Carlos Dunga(foto terra.com)

Il suo soprannome ha un record singolare: probabilmente è il meno adatto nella lunghissima epopea del calcio mondiale. Però, anche se non pertinente, il nostro campione ne è sempre andato fiero in quanto gli ha portato fortuna sin da ragazzino. Il suo vero nome era Carlos Caetano Bledorn Verri ma per tutti era semplicemente Dunga, che in portoghese è il nome di Cucciolo, uno dei sette nani. In generale pensare ad un cucciolo regala sensazioni di tenerezza o innocente dolcezza: in pratica, un discorso lontano anni luce dal suo modo di interpretare il calcio e la vita. Dunga è infatti passato alla storia brasiliana e internazionale per la sua grinta, il suo temperamento roccioso e la sua foga agonistica; talvolta era quasi feroce e inarrestabile nel rincorrere un avversario e arrivare a una vittoria. Colpa forse anche della sua collocazione in campo e magari di quel bizzarro nomignolo che aveva sul gobbo… Cucciolo sì, ma forse di tigre o di squalo!

Carlos nacque il 31 ottobre del 1963 a Rio Grande do Sul, in Brasile, da una famiglia con origini italiane e tedesche. E chissà, forse anche per questo motivo il coriaceo Dunga fu da sempre un brasiliano atipico. Fin dall’inizio della sua carriera calcistica, con la maglia dell’International, si mise in evidenza come centrocampista difensivo dalle spiccate caratteristiche “europee”. Completamente diverso dalla classica figura del cosiddetto “volante” in auge nel calcio carioca, Dunga aveva i suoi punti di forza nell’abilità di intenditore in coesione a un’ottima predisposizione alla regia e al senso tattico. Insomma, un pitbull tutto grinta e muscoli, ma anche fine tessitore della manovra.
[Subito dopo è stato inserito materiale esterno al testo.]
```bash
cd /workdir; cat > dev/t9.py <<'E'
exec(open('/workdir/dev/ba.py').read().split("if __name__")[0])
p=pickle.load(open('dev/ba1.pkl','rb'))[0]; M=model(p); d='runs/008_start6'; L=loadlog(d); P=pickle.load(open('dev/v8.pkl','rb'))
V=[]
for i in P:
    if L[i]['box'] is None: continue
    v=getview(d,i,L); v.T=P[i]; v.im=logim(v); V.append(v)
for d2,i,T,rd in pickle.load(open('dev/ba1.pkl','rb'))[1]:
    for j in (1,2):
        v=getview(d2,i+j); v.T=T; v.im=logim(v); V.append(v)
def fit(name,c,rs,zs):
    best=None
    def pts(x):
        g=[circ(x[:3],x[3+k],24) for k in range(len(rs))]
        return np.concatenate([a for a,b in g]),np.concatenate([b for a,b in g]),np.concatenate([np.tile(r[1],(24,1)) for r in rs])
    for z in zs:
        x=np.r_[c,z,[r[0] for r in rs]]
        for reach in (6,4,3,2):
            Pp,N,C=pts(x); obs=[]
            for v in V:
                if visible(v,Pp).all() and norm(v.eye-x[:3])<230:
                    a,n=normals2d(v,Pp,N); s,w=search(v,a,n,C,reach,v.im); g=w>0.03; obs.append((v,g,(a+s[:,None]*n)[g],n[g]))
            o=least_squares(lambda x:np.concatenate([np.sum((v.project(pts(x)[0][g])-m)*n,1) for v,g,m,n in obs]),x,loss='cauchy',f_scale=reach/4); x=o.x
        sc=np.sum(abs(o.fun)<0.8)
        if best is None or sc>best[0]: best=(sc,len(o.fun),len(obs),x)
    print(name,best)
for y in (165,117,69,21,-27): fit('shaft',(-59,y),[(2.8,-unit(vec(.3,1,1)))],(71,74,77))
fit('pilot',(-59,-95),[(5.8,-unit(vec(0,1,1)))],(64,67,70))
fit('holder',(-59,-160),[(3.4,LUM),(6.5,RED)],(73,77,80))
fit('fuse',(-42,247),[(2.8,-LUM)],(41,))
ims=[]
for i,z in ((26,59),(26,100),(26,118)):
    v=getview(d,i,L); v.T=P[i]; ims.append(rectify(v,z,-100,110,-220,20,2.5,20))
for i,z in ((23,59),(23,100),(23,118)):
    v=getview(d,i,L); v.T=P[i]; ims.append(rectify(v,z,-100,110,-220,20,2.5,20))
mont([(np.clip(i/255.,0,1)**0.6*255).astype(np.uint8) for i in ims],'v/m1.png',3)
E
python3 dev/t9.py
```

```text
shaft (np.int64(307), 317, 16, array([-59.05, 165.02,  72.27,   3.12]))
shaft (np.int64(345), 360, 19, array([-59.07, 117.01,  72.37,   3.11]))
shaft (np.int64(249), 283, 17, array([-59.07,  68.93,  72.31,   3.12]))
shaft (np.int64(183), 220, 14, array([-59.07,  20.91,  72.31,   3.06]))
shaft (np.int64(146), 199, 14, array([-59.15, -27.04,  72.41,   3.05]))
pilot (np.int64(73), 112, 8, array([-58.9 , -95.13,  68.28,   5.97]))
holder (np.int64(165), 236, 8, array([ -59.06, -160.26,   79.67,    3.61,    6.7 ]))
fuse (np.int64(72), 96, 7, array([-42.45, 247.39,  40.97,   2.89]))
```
Inoltre, Dunga era dotato di un ottimo piede, utile nel calciare all’occorrenza rigori e punizioni dalla distanza, unendo sia la precisione che la potenza. Dal 1984 al 1985 militò nel Corinthians per poi accasarsi successivamente nel Santos e nel Vasco da Gama. Tutti club importanti del suo Brasile, fondamentali per fare esperienza e accumulare prestigio e notorietà. Il trasferimento in Italia fu una felice e gradita conseguenza, col Pisa del compianto ed amato presidente Romeo Anconetani che lo ingaggiò nel 1987/88. La tifoseria nerazzurra, poco abituata alla presenza di stelle brasiliane nella propria squadra, andò in estasi per l’intero campionato. Dunga si fece apprezzare sia per le qualità tecniche sia per quelle umane: molto professionale e disponibile con tutti fuori dal campo per poi trasformarsi in gladiatore nel rettangolo di gioco.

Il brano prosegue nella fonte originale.